For the same reason the figure must be hollow and the walls may not be thicker than 1 cm, so I have to work slowly, always properly connecting the one band with the next. Usually I build the figure up in two parts, the base with the body up to the waist and then the upper part of the body, That is due to the size of my kiln, but one day my husband will build me a new kiln for whole body size firing. How long I work on one figure of this size? Building up time is one week, then one month drying.” We go over to a young girl lying in an armchair, you know one of the modern types, and her form is covered with mould which has developed during this month of waiting. She will be next for the kiln. In the middle of the room a ready husband with a drink in his hand sits straight up on a dining room chair and opposite against the walls the upper body of a young woman throwing her arms full of joy towards somebody she is expecting. Three figures are still sitting in Sevcan's head to come to life, then the family is complete. I want to see her kiln now.
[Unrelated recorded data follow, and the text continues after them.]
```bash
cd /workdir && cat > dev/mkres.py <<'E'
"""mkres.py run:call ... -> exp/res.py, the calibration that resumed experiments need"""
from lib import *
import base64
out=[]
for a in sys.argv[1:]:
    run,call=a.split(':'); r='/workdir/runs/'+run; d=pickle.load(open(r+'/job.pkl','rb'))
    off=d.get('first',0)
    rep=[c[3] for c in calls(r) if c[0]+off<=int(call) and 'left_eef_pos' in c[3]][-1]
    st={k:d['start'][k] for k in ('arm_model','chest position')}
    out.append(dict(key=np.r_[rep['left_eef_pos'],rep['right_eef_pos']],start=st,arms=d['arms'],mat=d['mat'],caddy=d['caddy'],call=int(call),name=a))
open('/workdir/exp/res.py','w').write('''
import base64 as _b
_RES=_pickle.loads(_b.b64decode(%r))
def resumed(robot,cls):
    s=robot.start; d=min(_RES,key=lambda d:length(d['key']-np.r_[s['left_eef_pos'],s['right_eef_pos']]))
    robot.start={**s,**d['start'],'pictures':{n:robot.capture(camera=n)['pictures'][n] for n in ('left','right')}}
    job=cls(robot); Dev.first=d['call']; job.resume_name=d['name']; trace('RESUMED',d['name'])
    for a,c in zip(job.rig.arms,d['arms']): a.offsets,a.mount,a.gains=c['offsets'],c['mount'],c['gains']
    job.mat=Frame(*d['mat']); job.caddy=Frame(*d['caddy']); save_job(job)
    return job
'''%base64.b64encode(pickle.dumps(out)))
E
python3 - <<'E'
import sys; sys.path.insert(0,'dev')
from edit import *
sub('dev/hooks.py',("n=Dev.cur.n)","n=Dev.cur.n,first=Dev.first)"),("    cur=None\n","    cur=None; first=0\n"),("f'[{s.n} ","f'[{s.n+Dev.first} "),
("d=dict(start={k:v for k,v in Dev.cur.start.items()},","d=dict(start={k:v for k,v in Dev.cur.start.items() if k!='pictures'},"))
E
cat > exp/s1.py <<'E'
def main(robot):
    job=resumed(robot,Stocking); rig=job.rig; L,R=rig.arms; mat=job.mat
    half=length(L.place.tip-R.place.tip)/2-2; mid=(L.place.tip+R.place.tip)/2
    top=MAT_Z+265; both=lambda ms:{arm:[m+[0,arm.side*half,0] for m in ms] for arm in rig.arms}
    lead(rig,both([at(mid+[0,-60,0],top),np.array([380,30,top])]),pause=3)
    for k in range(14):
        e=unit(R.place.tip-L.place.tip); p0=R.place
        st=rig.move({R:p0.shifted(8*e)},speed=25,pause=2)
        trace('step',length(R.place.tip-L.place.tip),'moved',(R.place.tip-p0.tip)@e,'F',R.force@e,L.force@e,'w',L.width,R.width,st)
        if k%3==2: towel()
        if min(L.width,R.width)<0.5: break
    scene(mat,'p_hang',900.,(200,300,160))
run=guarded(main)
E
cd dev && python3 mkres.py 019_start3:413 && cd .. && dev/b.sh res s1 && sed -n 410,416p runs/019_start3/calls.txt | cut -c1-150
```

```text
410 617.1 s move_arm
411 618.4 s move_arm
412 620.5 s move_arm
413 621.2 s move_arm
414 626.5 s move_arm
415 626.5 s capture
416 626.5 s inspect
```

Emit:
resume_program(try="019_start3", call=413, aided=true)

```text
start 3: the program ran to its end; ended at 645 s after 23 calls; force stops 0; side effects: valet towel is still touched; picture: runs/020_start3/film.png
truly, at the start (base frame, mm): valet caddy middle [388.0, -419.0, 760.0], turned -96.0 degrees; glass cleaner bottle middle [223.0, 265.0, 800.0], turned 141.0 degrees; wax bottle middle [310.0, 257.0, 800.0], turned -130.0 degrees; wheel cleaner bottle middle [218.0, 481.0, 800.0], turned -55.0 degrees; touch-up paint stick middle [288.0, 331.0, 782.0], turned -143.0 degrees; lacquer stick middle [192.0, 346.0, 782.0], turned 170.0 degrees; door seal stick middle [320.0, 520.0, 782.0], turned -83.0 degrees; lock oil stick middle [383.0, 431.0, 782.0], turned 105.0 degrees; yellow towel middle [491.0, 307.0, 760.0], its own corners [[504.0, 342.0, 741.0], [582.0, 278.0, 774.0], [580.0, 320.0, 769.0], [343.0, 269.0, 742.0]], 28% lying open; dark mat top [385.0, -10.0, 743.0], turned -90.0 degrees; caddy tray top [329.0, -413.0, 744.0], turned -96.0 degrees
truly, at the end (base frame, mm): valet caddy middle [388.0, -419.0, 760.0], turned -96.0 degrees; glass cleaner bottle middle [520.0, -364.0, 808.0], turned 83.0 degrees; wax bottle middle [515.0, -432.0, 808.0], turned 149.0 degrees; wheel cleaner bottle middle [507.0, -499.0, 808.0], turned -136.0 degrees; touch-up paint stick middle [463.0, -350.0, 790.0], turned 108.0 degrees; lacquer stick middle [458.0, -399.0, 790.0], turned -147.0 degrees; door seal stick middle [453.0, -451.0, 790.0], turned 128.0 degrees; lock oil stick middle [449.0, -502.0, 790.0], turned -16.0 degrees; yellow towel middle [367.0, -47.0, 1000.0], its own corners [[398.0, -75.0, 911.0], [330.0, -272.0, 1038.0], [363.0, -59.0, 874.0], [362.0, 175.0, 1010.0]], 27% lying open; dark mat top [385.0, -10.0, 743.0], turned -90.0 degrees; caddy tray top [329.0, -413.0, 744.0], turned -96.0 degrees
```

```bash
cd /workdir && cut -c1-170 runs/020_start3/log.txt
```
The kiln is outside in the garden, 1800 x 600 and made of ytong stones, lined out with glass wool and the whole affair is fired with gas at 1100°C for six hours, but the cooked form can only be taken out after a cooling time of one day. What a long procedure of creation. “When the two body parts are cooked, I put them together and use a special glue. Then comes the final touch with a special liquid I have created myself made from natural rock and then they are ready to go out into the world.”

Where is that world I ask. “I have a renovated old house ready near the Büyük Han waiting for them to move in for an exhibition in the early summer 2007 still. And then my “family” will invite everybody to come and greet them, they will talk to you and the house will be furnished in the old traditional way.” I look from Sevcan to the not far away place of her birth out of the large panaromic window of her house and think that from there to here she has found all that strength and the will to create her kind of world for us to see. She stands next to me and says: “One day I will have my own museum, my house of body size figures with my people of Cyprus, and perhaps of plaster and wax. That is my dream and I will make it come true.”